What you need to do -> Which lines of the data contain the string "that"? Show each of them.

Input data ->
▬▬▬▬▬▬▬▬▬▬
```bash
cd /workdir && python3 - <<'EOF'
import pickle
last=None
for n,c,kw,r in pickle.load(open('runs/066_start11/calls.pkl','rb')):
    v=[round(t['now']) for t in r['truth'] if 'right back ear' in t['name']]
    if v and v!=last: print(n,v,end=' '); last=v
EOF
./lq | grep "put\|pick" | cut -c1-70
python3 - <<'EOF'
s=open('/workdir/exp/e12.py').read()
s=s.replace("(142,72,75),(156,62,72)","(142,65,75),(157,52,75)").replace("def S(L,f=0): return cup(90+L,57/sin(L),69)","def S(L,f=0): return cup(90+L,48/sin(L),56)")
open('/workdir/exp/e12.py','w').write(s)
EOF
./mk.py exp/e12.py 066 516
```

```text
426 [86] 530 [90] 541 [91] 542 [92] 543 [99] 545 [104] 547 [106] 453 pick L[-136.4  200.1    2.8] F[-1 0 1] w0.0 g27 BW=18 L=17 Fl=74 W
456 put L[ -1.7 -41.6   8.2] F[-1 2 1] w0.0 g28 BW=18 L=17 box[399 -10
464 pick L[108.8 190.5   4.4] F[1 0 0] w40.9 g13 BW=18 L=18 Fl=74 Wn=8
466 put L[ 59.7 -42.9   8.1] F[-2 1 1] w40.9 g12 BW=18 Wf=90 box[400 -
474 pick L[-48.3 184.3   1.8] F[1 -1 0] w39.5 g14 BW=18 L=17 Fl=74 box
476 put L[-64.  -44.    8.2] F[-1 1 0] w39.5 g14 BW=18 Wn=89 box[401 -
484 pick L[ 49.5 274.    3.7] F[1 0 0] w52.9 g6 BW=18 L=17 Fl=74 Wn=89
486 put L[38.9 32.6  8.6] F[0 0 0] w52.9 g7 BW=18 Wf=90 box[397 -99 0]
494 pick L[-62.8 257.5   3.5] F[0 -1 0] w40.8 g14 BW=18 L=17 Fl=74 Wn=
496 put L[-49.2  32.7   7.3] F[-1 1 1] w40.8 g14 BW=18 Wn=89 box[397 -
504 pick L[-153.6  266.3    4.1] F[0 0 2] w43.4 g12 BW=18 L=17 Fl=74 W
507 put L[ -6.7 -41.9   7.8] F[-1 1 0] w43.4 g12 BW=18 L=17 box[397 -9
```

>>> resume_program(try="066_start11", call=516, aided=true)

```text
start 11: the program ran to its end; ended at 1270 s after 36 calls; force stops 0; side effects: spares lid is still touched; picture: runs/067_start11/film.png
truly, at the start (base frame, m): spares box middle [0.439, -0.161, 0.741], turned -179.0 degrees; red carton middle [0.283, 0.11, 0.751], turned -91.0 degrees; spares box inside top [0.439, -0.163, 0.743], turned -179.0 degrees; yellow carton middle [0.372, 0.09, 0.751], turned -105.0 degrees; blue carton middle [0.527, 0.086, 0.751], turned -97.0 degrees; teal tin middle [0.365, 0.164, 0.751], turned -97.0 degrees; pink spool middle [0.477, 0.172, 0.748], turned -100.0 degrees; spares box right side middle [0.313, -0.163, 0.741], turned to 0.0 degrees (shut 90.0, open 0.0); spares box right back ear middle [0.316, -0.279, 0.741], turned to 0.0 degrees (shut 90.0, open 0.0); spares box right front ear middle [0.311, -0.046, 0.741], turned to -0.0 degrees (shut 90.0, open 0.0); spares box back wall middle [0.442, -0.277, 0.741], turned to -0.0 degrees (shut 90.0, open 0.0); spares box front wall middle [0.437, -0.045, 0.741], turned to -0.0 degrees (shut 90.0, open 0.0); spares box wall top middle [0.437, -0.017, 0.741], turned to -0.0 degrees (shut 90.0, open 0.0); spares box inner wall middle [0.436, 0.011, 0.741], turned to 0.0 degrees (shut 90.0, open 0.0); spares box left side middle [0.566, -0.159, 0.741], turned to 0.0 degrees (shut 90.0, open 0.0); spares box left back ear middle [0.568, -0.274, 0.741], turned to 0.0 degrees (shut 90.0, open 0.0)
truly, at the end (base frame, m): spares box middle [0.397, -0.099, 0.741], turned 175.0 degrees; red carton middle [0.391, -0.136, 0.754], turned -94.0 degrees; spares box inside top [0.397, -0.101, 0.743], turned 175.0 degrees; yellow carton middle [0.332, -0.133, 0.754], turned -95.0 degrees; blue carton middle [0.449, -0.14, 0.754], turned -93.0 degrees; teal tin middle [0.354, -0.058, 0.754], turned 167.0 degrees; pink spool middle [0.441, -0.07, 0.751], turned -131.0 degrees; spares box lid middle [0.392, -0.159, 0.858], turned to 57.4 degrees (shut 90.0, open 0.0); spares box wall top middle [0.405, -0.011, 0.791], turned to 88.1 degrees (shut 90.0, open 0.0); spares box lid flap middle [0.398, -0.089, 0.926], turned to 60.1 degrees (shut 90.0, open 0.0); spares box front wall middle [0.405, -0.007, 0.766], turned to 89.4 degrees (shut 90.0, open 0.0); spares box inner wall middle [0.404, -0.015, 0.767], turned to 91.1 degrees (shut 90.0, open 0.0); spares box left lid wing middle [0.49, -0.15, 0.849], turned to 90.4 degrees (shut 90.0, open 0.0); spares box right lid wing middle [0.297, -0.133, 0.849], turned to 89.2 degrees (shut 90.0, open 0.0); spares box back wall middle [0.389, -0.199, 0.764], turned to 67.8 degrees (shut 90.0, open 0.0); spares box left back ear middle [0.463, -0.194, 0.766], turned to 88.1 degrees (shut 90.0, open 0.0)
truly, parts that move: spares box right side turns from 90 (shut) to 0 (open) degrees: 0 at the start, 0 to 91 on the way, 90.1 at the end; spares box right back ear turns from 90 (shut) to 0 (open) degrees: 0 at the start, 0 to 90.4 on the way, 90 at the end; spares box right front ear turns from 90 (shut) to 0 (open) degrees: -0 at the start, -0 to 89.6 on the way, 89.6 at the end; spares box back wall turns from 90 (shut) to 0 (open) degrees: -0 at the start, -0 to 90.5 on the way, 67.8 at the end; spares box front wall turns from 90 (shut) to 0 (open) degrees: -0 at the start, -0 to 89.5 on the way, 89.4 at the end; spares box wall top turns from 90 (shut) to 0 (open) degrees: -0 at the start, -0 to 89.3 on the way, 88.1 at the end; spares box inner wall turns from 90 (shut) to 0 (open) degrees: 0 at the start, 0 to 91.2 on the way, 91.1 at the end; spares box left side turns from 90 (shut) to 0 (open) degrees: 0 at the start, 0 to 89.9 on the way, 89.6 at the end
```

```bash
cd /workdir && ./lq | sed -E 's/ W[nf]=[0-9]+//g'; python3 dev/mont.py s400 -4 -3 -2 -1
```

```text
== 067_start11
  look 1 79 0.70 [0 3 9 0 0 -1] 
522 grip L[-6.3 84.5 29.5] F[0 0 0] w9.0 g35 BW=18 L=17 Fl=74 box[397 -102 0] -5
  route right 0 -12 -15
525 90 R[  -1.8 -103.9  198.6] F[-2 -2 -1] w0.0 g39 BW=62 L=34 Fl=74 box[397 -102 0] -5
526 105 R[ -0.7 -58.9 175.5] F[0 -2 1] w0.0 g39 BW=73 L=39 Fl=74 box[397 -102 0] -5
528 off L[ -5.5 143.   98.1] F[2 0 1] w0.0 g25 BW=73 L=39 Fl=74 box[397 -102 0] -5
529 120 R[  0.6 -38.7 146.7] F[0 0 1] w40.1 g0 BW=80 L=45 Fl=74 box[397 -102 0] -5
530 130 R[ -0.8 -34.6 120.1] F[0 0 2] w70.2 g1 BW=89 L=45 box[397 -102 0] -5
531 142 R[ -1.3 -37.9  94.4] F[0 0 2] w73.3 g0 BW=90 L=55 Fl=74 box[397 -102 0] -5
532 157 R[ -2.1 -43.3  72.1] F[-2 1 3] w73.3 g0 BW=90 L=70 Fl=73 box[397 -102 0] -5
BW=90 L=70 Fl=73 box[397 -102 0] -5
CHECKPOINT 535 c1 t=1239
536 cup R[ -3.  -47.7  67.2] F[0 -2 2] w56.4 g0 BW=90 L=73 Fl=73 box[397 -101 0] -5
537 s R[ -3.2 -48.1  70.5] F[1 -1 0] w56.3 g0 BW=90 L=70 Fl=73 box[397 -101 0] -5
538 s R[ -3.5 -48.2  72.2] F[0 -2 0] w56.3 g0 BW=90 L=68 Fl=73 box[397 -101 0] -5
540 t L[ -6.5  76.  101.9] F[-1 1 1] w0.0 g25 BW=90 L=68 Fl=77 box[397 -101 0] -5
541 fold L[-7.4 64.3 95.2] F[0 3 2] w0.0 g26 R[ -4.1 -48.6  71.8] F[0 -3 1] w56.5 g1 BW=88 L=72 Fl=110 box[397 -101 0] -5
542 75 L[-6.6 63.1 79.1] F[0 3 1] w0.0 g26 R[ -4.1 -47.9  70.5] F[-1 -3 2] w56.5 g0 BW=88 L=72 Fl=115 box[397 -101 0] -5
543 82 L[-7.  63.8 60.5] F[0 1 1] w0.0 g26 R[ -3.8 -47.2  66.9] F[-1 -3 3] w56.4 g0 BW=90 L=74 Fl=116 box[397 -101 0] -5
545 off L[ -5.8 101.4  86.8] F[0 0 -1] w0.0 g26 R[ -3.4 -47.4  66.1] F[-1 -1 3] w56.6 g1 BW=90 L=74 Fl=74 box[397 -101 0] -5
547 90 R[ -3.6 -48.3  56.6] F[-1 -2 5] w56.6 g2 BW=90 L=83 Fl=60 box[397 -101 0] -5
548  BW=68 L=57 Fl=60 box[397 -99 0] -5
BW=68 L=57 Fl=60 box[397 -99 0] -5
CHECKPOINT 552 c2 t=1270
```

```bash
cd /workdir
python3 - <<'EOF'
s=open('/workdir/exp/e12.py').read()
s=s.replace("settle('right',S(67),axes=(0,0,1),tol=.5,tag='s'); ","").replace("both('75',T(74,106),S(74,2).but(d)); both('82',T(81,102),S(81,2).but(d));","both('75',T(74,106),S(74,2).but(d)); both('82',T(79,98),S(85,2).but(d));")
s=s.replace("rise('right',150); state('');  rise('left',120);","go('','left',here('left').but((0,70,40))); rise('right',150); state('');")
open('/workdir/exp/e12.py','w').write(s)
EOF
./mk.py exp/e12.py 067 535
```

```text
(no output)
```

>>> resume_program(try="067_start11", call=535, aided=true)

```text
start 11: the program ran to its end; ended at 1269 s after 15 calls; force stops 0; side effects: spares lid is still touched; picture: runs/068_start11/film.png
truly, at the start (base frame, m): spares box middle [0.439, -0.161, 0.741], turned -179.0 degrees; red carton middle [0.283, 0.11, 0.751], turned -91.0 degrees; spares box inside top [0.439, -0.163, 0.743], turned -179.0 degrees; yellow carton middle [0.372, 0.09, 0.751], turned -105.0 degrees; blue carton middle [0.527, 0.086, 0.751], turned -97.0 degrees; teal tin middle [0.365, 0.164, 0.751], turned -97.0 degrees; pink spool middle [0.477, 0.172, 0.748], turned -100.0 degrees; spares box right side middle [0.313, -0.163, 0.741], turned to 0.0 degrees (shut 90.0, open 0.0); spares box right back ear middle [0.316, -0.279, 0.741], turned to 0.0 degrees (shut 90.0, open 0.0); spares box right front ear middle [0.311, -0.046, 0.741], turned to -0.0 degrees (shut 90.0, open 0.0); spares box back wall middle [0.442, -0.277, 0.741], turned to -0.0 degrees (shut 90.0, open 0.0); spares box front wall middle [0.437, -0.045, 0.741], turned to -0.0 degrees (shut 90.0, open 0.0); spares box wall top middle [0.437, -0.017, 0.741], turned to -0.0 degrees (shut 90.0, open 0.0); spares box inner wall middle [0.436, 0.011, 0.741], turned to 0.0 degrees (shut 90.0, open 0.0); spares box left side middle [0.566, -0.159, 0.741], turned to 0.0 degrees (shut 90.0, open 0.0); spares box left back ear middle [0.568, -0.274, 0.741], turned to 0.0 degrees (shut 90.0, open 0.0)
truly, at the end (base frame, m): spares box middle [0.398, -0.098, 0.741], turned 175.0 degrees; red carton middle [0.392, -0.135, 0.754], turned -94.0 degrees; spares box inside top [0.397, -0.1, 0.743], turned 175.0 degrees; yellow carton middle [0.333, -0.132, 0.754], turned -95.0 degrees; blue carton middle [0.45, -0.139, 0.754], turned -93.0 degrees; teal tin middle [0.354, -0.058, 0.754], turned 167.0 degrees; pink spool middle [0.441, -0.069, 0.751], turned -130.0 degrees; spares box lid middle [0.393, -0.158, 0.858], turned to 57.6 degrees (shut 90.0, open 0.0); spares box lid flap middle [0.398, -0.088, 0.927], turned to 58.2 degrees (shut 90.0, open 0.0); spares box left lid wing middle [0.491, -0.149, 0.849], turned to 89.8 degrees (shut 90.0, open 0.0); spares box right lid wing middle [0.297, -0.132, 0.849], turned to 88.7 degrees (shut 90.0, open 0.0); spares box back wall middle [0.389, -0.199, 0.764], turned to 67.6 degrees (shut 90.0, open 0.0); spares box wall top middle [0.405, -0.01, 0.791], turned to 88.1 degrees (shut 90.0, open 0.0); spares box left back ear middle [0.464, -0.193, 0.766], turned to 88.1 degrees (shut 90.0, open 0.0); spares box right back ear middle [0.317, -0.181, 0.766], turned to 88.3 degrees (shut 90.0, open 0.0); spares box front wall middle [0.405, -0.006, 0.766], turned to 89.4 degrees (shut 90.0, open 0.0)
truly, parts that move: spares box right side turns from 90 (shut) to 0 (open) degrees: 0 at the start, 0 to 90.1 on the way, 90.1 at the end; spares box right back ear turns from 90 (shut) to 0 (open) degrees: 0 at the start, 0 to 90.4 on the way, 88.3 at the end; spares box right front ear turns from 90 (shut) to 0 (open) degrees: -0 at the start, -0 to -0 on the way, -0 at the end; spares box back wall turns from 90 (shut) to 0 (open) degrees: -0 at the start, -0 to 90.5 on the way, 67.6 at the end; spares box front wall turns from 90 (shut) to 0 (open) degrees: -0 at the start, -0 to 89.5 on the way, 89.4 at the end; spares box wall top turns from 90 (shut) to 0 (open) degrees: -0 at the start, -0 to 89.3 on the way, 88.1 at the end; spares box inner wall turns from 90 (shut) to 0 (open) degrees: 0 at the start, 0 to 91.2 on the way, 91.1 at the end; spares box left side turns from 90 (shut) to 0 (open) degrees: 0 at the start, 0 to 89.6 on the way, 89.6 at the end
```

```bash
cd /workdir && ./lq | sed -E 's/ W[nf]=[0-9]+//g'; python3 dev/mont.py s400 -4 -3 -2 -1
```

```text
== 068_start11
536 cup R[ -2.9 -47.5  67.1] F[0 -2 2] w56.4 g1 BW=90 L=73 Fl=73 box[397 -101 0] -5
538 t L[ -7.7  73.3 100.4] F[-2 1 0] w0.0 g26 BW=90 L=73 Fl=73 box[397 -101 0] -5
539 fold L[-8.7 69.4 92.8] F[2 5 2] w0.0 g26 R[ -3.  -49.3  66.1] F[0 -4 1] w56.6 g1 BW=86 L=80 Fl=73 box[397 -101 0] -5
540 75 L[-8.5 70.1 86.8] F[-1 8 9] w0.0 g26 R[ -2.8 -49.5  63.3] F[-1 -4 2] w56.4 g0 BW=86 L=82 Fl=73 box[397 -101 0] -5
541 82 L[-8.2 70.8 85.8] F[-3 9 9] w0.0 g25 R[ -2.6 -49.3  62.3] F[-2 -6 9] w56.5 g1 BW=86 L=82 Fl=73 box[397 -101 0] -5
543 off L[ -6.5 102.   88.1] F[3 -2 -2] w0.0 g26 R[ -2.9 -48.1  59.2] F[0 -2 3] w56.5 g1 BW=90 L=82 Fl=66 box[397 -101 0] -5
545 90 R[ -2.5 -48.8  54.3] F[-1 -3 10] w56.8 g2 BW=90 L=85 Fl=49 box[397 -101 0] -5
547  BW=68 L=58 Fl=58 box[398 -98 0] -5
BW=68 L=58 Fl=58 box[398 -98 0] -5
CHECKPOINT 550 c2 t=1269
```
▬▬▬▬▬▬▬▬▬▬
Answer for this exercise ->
truly, parts that move: spares box right side turns from 90 (shut) to 0 (open) degrees: 0 at the start, 0 to 91 on the way, 90.1 at the end; spares box right back ear turns from 90 (shut) to 0 (open) degrees: 0 at the start, 0 to 90.4 on the way, 90 at the end; spares box right front ear turns from 90 (shut) to 0 (open) degrees: -0 at the start, -0 to 89.6 on the way, 89.6 at the end; spares box back wall turns from 90 (shut) to 0 (open) degrees: -0 at the start, -0 to 90.5 on the way, 67.8 at the end; spares box front wall turns from 90 (shut) to 0 (open) degrees: -0 at the start, -0 to 89.5 on the way, 89.4 at the end; spares box wall top turns from 90 (shut) to 0 (open) degrees: -0 at the start, -0 to 89.3 on the way, 88.1 at the end; spares box inner wall turns from 90 (shut) to 0 (open) degrees: 0 at the start, 0 to 91.2 on the way, 91.1 at the end; spares box left side turns from 90 (shut) to 0 (open) degrees: 0 at the start, 0 to 89.9 on the way, 89.6 at the end
truly, parts that move: spares box right side turns from 90 (shut) to 0 (open) degrees: 0 at the start, 0 to 90.1 on the way, 90.1 at the end; spares box right back ear turns from 90 (shut) to 0 (open) degrees: 0 at the start, 0 to 90.4 on the way, 88.3 at the end; spares box right front ear turns from 90 (shut) to 0 (open) degrees: -0 at the start, -0 to -0 on the way, -0 at the end; spares box back wall turns from 90 (shut) to 0 (open) degrees: -0 at the start, -0 to 90.5 on the way, 67.6 at the end; spares box front wall turns from 90 (shut) to 0 (open) degrees: -0 at the start, -0 to 89.5 on the way, 89.4 at the end; spares box wall top turns from 90 (shut) to 0 (open) degrees: -0 at the start, -0 to 89.3 on the way, 88.1 at the end; spares box inner wall turns from 90 (shut) to 0 (open) degrees: 0 at the start, 0 to 91.2 on the way, 91.1 at the end; spares box left side turns from 90 (shut) to 0 (open) degrees: 0 at the start, 0 to 89.6 on the way, 89.6 at the end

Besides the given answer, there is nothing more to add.